President Donald Trump sure is making it hard to be his friend. Despite having more members firmly in the MAGA camp, House Republicans have spent most of his second term squabbling among themselves. Instead, it has been GOP senators who have been his most surprising ride or dies, helping advance Trump’s agenda at a pace that belies the body’s usual slow crawl.
As Speaker Mike Johnson, R-La., has struggled to wrangle his caucus, Senate Majority Leader John Thune, R-S.D., by contrast has been tenaciously driving the White House’s agenda forward. It was always bound to be a thankless task for Thune to keep the famously distractible president on the best route. But the past month has seen Trump throw roadblock after roadblock directly in Thune’s path, making it almost impossible to avoid this week’s major collision.
The last month has seen Trump throw roadblock after roadblock directly in Thune’s path, making it almost impossible to avoid this week’s major collision.

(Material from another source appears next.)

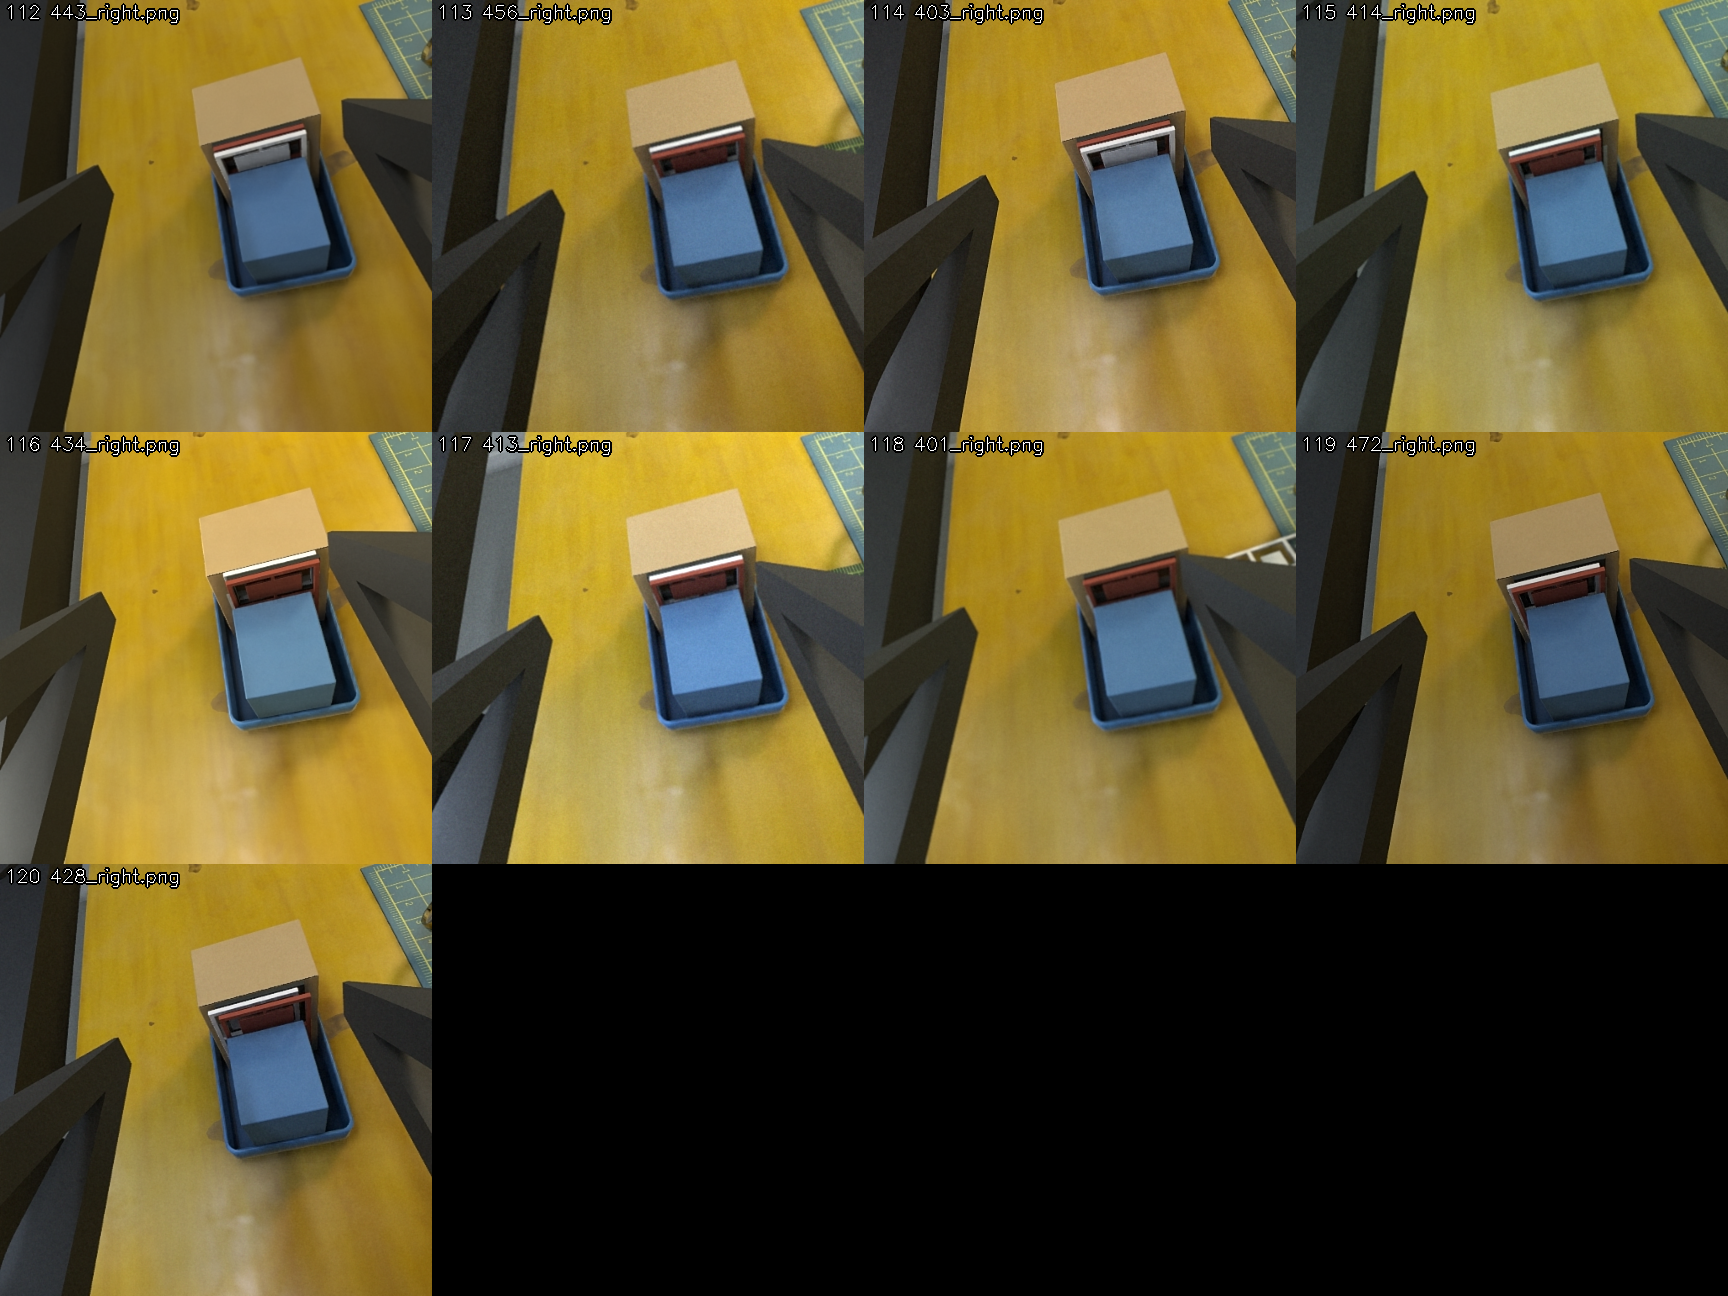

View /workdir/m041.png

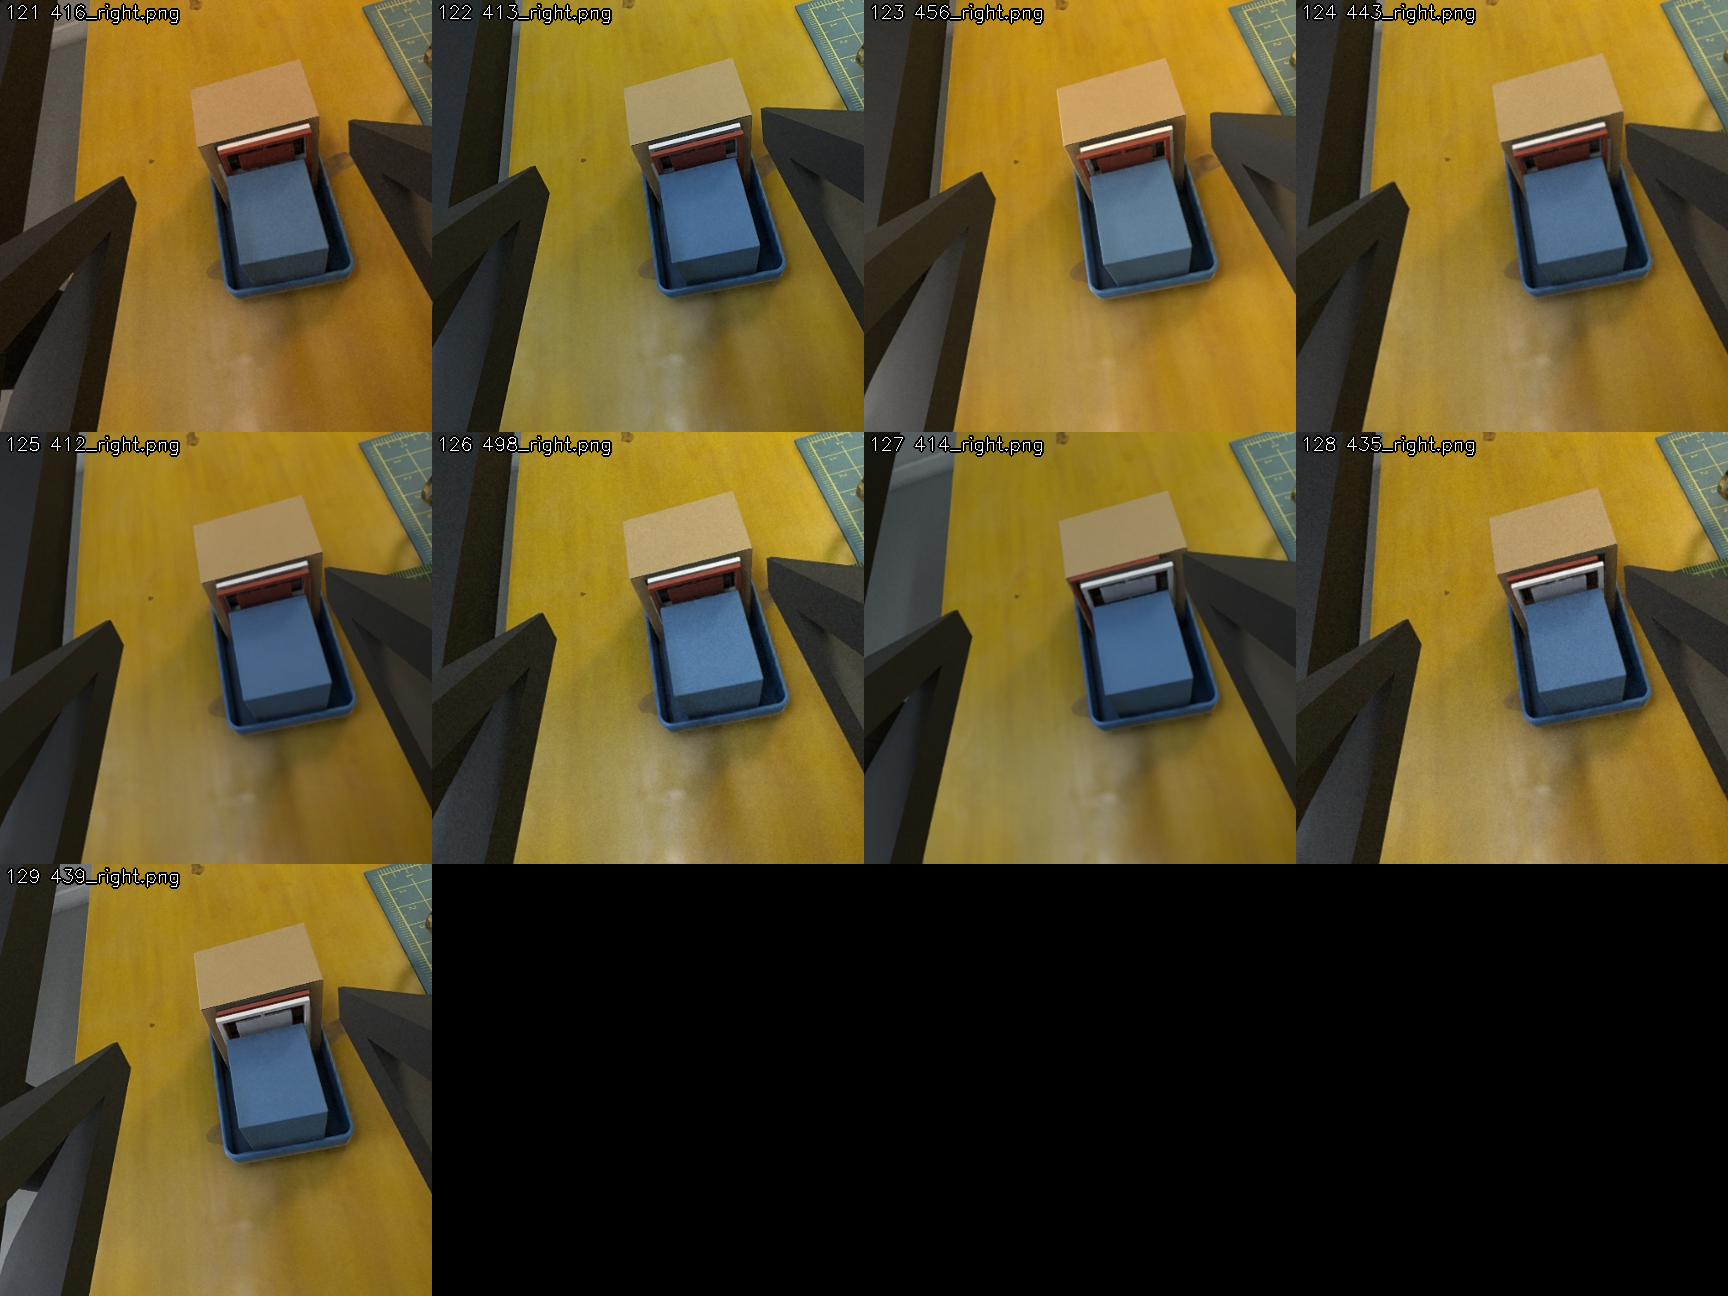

Budget reconciliation bills, like the one Republicans are currently shepherding through the Senate, are never easy. It’s meant to fund the ongoing mass deportation campaign, one of Trump’s key priorities. The bill is a workaround after the Democrats’ successful filibuster earlier this year saw money for immigration enforcement stripped from the Department of Homeland Security’s annual budget.
The urge to pile on other potential GOP priorities ahead of the midterms was sharp, but Thune signed off on a plan to keep the reconciliation bill narrowly focused on providing new cash to Immigration and Customs Enforcement and the Border Patrol — on top of the money thrown their way in last year’s One Big Beautiful Bill. Crucially, however, in dodging the need for Senate Democrats’ votes, the partisan budget bill will require the agreement of almost every Republican in both chambers of Congress to reach a majority.
Having shut the door on a free-for-all, the odds looked good for the $72 billion package — except for one (relatively) small problem. Trump allies — including Budget Committee Chair Sen. Lindsey Graham, R-S.C. — opted to add on $1 billion in Secret Service funding for security enhancements at the White House. That included $220 million for the “East Wing Modernization Project,” the official name of the ballroom Trump is constructing on the footprint of the demolished East Wing.
While the bill made clear that none of the funds “may be used for non-security elements” of the ballroom’s construction, enough Republican senators were still skeptical to place the bill’s passage at risk. A briefing from the head of the Secret Service did little to quiet those concerns. A ruling from the Senate parliamentarian last week that the funding didn’t fit the strict rules of the budget reconciliation process must have been something of a relief then, giving GOP senators a convenient excuse to strip the ballroom provision from the bill entirely.
But as soon as one problem was solved, Trump threw an even bigger one their way in the form of a $1.776 billion “anti-weaponization” fund with virtually no oversight.
There are more problems with the fund’s shady structure than we have time to unpack here. The short version is that in settling a lawsuit against his own administration, Trump ordered the acting attorney general to draw money directly from the Treasury and create a board to disperse payments to people who claim to have been persecuted by federal prosecutions under the Biden administration. According to the settlement, the five members of that panel will report directly to the president (with one member appointed in “consultation” with Congress) and have an obligation to keep exactly who has applied for those funds, let alone receive them, confidential.